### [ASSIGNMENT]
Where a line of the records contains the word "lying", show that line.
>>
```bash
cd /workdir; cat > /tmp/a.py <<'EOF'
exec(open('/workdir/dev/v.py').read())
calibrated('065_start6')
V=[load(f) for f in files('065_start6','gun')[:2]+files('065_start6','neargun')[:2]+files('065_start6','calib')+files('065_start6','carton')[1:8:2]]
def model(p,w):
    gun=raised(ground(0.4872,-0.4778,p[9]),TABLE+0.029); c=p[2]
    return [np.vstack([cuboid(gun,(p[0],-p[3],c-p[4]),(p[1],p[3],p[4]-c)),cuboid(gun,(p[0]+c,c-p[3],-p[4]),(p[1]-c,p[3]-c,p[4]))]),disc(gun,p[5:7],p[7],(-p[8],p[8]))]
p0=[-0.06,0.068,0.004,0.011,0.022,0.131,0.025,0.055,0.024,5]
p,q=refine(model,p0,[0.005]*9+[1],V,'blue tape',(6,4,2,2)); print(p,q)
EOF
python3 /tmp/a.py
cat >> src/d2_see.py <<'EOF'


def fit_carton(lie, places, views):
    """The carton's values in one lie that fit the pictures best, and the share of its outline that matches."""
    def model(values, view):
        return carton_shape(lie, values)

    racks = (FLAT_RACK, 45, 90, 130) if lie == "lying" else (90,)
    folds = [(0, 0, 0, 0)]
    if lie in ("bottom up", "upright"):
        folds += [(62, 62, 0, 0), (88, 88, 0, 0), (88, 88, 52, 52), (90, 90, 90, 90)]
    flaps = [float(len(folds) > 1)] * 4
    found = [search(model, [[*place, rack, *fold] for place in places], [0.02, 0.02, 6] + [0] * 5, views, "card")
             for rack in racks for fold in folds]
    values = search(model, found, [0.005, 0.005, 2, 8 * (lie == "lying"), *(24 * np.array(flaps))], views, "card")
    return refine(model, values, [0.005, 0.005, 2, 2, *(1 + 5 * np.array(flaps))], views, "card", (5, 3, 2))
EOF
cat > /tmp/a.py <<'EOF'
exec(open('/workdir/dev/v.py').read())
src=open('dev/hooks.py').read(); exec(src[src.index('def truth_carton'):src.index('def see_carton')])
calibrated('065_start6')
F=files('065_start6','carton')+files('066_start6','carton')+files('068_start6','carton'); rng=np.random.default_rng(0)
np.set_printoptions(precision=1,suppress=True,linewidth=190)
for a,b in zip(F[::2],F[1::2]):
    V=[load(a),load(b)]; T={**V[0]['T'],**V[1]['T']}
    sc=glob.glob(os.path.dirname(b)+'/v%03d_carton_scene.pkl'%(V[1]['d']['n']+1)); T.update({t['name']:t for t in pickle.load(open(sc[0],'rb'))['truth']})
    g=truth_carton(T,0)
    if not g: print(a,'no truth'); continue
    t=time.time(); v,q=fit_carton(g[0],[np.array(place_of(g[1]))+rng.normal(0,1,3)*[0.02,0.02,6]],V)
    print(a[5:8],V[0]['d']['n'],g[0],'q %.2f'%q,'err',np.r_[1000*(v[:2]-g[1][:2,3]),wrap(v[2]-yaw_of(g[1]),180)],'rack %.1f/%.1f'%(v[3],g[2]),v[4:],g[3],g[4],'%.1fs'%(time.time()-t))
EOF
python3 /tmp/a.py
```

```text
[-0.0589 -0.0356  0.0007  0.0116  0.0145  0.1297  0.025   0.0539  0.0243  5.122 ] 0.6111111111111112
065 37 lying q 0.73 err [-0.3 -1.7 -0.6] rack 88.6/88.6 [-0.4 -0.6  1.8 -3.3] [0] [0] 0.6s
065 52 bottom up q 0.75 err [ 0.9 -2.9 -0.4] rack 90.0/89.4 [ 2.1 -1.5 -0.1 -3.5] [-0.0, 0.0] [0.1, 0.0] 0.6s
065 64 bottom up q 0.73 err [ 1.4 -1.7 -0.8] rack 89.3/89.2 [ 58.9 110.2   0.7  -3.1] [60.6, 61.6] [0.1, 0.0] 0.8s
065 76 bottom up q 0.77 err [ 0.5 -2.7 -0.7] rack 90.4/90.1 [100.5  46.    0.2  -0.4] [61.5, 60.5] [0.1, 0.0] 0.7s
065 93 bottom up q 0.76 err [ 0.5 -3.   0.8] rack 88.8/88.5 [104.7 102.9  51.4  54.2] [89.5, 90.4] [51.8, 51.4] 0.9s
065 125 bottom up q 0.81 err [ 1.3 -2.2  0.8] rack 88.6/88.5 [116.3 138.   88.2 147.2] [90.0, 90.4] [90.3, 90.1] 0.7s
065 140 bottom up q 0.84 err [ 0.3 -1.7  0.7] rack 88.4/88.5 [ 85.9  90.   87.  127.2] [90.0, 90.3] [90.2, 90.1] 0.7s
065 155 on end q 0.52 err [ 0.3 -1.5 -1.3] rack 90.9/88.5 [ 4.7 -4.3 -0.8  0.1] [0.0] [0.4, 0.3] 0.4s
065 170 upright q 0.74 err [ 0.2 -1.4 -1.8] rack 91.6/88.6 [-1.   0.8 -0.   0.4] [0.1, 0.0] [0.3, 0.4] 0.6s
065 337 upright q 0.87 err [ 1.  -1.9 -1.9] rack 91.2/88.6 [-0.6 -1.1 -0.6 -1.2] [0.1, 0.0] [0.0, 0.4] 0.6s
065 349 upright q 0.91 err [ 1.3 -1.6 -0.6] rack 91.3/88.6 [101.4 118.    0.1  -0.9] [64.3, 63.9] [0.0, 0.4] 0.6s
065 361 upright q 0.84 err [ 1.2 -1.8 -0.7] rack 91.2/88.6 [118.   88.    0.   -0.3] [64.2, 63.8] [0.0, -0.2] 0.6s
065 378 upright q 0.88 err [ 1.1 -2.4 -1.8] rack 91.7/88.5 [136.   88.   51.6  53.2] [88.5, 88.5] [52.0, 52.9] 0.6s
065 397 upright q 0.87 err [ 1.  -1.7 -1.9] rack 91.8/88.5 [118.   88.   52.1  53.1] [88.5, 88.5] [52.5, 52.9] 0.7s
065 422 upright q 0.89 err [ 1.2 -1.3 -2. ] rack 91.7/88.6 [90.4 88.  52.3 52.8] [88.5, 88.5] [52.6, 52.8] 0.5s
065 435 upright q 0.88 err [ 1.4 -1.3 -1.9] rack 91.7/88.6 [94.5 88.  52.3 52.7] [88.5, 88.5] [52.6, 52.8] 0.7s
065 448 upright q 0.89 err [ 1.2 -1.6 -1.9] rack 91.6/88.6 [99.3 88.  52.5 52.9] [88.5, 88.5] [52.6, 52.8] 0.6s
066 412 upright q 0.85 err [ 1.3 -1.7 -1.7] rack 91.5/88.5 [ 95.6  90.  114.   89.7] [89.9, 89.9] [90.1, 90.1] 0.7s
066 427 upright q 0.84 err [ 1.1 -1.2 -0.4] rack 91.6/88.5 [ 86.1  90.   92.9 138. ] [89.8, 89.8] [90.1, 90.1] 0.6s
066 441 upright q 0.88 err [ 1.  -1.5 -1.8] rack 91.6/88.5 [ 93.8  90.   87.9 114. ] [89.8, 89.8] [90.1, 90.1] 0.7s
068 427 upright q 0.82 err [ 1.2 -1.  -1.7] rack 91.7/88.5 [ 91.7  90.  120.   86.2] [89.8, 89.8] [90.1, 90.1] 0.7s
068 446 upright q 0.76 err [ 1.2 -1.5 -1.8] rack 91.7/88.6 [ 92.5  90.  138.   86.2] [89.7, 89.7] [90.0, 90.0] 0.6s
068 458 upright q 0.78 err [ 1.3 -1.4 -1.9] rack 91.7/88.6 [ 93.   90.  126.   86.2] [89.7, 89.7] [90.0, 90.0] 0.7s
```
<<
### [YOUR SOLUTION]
    racks = (FLAT_RACK, 45, 90, 130) if lie == "lying" else (90,)
    values = search(model, found, [0.005, 0.005, 2, 8 * (lie == "lying"), *(24 * np.array(flaps))], views, "card")
065 37 lying q 0.73 err [-0.3 -1.7 -0.6] rack 88.6/88.6 [-0.4 -0.6  1.8 -3.3] [0] [0] 0.6s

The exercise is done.